Q: Have you decided on a rotation?
"I have no idea. We play nine guys, every once in a while we'll play 10. We are looking for those guys right now. We'll settle in with about seven guys. There is a little competition for the eight, nine and 10 spots. I think we are pretty solid with seven. I think you guys have heard about this, but the rules have changed. In the first month of college basketball, officials have predicted 60-75 fouls per game. Games are going to be extended 15-30 minutes longer, 99 percent of charges will be called as fouls. The NCAA has seen the lowest scoring output in 30 years. They have sent out a mandate to all the officials that if you put your hands on a guy it's an automatic foul. We are now doing the NBA continuation rule where if you hit a player who is going in an upward motion, it's an automatic foul. The game for the fans is getting ready to change in a dramatic way. I talked to Jay Bilas about this last week. I think we need more offense and entertainment but I think when you take out the charge -- where we can neutralize superior athletes by being a little more intelligent -- I think that takes away from what this conference has always been about. I think this will be a big challenge for us and mid majors. We had a meeting with some officials and they said not to be shocked if your point guard fouls out in the first half. I think we're getting ready to see much more points being scored -- ironically, it'll come from the free-throw line and not the game. I think you'll see the scores go up dramatically."

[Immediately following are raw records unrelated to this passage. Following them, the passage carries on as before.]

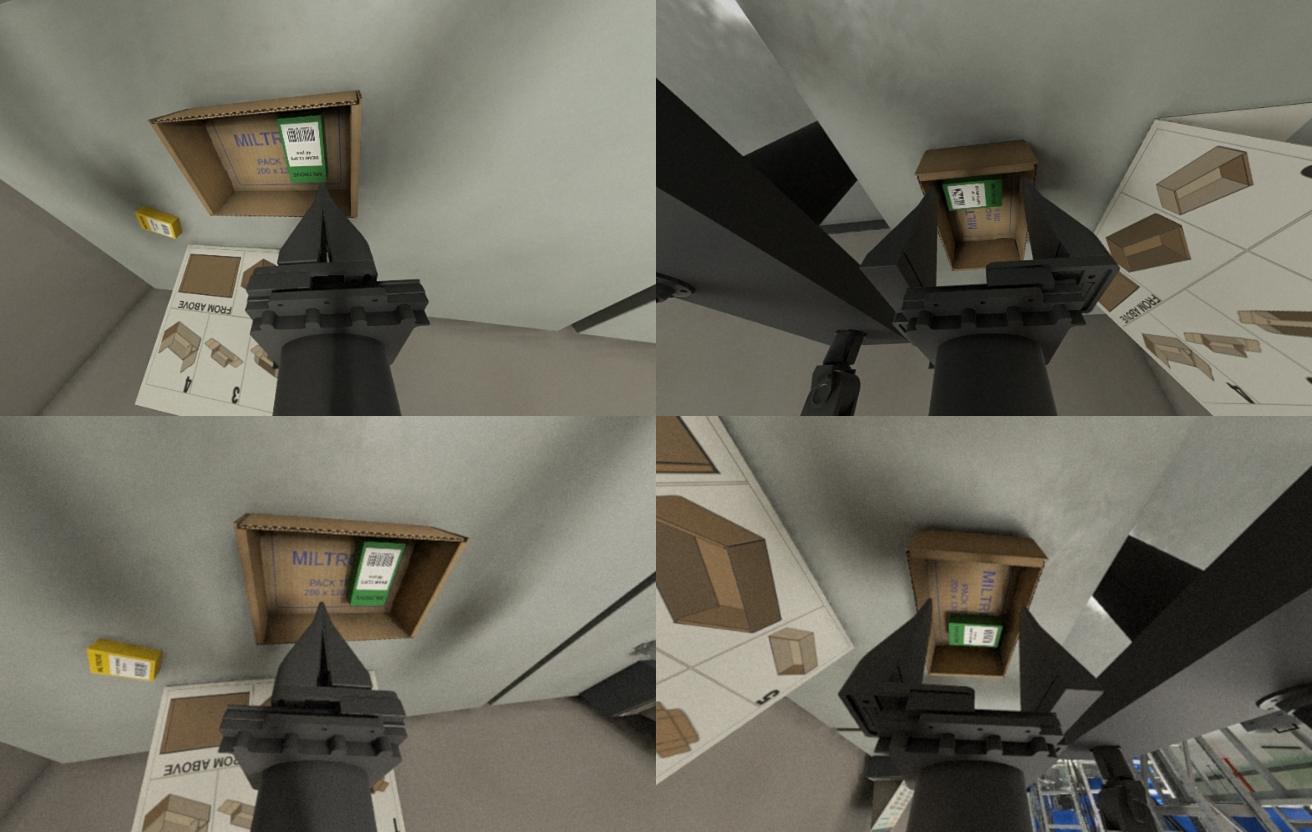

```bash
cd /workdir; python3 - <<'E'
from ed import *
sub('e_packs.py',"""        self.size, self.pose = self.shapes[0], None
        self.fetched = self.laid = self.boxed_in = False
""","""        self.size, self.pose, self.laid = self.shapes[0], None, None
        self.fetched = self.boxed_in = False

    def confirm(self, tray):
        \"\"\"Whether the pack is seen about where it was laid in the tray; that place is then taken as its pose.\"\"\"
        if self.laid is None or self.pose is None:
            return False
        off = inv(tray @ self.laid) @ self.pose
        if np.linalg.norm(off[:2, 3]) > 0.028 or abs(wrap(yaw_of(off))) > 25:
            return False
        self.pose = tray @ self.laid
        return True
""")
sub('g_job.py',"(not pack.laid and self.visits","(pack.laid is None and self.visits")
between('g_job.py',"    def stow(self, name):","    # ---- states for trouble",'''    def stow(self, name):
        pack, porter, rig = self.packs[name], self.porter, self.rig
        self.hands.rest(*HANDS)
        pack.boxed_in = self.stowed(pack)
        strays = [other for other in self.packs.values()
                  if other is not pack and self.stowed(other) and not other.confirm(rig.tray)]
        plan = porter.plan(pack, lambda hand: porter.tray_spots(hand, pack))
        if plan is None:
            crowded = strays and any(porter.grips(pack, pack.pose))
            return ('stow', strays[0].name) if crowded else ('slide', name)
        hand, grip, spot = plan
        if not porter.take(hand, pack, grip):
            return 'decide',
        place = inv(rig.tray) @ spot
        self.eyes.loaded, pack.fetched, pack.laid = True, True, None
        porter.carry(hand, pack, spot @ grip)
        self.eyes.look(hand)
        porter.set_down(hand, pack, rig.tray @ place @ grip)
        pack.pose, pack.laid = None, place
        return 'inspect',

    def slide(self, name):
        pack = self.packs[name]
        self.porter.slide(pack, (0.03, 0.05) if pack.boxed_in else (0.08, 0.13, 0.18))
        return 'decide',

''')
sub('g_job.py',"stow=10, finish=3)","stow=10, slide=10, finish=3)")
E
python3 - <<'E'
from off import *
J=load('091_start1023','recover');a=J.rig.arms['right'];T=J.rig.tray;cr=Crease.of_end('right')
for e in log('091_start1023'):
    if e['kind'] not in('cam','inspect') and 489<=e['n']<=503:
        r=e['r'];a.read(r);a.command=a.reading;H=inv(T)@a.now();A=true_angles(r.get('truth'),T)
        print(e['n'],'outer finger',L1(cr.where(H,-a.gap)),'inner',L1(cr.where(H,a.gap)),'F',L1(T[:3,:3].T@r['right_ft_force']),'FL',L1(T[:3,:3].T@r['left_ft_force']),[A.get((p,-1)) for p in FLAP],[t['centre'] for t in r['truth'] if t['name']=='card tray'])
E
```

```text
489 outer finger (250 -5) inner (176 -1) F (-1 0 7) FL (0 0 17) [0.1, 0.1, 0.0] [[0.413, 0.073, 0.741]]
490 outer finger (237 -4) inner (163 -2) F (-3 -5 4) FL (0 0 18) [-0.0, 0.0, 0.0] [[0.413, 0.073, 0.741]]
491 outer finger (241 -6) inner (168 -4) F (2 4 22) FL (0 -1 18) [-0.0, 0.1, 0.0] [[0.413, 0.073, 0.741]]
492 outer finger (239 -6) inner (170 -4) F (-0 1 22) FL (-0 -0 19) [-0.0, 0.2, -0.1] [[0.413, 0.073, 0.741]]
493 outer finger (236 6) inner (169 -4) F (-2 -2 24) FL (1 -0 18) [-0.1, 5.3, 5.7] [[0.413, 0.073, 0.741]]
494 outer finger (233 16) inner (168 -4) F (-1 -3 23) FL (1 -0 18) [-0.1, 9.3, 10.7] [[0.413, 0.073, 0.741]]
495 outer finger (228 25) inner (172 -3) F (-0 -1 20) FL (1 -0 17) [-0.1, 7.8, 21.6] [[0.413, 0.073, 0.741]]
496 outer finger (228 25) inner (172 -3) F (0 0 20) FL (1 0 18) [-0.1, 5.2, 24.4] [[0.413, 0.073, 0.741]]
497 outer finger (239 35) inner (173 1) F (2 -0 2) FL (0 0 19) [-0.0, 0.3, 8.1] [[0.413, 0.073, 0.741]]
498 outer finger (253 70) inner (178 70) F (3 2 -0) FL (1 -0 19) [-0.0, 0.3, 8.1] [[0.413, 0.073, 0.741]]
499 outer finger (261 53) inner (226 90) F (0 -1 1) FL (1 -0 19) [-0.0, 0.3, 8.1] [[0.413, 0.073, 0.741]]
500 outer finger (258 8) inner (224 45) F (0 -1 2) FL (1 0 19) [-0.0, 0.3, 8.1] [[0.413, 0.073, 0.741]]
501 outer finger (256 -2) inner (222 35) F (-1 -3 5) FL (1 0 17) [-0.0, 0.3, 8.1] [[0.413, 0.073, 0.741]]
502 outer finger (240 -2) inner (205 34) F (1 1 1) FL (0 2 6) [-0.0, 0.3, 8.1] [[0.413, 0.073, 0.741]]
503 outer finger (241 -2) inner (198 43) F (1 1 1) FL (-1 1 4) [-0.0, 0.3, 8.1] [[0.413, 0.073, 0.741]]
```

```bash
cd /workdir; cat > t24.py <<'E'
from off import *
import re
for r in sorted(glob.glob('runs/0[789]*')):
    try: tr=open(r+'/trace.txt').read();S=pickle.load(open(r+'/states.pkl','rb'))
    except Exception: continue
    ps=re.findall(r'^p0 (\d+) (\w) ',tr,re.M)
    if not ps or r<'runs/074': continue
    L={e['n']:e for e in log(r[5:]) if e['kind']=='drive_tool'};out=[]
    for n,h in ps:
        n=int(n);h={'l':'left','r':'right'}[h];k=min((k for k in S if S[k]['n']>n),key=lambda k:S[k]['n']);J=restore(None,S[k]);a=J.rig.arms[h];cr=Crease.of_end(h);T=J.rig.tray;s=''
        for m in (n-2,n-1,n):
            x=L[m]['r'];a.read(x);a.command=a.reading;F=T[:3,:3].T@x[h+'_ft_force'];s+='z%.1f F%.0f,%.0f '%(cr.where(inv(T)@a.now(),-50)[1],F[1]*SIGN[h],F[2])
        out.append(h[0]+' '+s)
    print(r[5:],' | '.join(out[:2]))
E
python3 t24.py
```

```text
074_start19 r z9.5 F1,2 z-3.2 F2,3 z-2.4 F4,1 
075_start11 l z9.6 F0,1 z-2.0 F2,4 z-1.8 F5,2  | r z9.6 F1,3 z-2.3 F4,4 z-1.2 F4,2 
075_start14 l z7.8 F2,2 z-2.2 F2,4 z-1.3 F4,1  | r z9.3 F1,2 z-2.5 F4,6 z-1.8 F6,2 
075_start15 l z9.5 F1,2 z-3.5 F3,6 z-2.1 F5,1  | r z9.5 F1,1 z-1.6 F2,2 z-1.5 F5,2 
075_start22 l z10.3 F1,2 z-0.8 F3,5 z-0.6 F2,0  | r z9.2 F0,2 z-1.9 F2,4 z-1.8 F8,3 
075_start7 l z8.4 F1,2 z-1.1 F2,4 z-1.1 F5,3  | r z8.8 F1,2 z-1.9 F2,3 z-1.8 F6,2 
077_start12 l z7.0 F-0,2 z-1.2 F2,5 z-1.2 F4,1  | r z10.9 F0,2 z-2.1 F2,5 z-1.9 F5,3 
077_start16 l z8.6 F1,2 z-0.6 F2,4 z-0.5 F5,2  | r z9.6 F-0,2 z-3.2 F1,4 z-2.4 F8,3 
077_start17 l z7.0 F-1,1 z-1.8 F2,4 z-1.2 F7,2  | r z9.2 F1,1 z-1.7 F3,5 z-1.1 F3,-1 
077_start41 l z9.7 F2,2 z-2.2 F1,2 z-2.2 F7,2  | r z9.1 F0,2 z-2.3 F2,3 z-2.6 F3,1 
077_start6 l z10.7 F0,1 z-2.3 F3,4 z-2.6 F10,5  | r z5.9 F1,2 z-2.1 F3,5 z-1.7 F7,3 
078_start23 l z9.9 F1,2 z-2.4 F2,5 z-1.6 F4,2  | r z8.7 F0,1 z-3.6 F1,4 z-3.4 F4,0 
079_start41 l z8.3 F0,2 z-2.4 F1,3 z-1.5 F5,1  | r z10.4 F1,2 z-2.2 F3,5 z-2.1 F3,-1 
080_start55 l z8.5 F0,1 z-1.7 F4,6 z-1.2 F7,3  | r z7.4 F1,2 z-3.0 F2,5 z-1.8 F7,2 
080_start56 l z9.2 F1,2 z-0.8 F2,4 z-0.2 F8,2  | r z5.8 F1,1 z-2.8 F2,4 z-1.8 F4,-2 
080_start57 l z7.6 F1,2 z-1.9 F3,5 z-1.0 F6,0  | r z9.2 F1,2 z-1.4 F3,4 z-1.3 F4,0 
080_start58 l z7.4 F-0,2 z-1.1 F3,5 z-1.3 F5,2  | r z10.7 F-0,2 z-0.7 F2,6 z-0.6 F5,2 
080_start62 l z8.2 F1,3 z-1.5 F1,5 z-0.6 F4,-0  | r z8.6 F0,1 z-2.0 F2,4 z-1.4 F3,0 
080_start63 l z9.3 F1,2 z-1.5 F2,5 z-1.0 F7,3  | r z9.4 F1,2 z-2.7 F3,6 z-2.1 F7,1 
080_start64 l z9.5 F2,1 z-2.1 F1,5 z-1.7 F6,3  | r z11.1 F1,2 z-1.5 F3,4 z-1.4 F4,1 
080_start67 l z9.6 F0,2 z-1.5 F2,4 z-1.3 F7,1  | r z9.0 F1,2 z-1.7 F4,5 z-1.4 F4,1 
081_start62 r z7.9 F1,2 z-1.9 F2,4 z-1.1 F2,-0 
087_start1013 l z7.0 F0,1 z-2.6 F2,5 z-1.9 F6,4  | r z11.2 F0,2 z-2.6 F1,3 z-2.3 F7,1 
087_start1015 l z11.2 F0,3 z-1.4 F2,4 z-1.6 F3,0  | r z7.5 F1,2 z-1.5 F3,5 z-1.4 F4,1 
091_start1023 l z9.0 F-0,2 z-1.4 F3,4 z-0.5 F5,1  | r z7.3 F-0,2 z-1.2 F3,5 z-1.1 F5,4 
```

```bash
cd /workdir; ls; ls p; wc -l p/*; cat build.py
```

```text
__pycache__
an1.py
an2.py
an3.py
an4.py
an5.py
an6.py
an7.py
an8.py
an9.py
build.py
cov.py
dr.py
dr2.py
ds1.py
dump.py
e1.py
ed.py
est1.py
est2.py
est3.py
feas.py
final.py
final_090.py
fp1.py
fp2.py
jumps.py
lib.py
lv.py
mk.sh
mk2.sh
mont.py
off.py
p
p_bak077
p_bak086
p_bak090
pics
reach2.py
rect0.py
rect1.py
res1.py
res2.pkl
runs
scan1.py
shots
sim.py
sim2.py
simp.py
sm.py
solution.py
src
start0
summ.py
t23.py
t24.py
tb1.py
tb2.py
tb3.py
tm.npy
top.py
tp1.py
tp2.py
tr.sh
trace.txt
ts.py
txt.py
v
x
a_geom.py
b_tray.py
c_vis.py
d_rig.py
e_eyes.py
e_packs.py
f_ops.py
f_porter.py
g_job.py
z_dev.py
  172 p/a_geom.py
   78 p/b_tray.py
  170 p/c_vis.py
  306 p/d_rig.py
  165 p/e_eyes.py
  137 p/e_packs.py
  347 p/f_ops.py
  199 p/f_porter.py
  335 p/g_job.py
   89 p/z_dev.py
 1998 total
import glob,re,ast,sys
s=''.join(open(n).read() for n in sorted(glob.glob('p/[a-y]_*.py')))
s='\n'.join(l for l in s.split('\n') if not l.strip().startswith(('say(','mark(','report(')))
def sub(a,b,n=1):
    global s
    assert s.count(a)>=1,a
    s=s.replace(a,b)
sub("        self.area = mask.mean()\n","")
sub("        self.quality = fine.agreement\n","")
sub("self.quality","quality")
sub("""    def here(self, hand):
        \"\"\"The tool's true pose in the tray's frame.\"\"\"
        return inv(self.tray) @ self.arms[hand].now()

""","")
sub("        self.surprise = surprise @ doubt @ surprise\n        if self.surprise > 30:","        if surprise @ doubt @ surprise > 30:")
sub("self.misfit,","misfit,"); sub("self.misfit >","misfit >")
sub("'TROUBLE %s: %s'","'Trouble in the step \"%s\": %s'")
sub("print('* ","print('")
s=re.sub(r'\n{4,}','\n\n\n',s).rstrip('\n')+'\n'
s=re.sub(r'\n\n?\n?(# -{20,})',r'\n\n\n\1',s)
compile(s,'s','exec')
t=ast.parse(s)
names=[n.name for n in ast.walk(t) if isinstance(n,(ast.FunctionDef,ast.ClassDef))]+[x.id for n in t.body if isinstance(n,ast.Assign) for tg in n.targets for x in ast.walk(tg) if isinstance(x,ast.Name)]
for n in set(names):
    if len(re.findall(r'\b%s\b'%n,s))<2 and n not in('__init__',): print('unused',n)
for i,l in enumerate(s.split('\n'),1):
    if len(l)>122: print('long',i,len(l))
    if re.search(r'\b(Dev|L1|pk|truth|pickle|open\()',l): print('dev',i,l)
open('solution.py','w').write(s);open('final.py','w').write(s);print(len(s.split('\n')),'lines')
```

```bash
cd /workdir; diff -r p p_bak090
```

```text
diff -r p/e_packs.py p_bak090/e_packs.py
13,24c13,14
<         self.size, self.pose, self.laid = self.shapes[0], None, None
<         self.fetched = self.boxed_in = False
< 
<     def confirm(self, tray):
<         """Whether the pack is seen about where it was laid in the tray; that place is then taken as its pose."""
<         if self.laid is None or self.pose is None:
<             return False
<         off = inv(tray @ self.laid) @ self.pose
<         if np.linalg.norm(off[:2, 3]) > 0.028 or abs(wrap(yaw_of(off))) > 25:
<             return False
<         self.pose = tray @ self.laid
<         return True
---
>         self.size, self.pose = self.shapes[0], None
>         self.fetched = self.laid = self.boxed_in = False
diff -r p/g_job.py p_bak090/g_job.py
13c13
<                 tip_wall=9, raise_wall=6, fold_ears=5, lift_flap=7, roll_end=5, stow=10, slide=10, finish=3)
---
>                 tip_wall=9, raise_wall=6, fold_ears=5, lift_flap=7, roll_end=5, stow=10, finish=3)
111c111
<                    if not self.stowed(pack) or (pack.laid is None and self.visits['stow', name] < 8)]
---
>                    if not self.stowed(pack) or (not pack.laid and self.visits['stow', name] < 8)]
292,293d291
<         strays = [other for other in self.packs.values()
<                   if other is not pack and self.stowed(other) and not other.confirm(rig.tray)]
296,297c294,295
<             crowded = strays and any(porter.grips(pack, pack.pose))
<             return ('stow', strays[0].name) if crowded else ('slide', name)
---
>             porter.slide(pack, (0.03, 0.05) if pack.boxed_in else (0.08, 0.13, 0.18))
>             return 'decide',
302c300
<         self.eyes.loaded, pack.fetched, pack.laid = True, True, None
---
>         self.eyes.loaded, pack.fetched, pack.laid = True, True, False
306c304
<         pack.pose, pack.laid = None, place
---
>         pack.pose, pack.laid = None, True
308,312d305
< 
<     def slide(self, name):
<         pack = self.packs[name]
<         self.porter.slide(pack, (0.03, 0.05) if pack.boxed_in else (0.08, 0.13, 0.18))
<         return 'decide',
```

Q: You have a lot more regional teams on your schedule. Was that the plan?
"Yeah, it really was. We felt like our fans, when I first got here, we didn't play regional games. We've always play Saint Louis, and of course, we'd love to keep that series going. We've got Western Kentucky, we started a new series with Austin Peay, and I don't have a clue who started the series with Murray State. Whoever the head coach was who signed that deal is an absolute idiot. You're talking about one of the top winning programs over the last 20 years. If you look at our schedule, we're not jumping into the wading pool, we're not jumping into a swimming pool, we're not jumping into a pond, we're just jumping into the ocean. It's a little bold for me to do this, but I felt we needed to find out where we are and where we need to be."
Q: How do you feel the style of play will change with the newcomers?
"One of the things you do when you take over a program, the guys that you recruit in better fit what you do. No one can point their finger at anybody but me. All the new guys are the guys we felt fit our style of play and what we want to do, specifically our hybrid spot and how we want our point guard to play, the ability to shoot from the perimeter, a little bit of size and athleticism. If you look at what we've done with our squad, you'll be able to figure out it's similar to what we did at Missouri State and what we did at Kansas when we started recruiting to a system."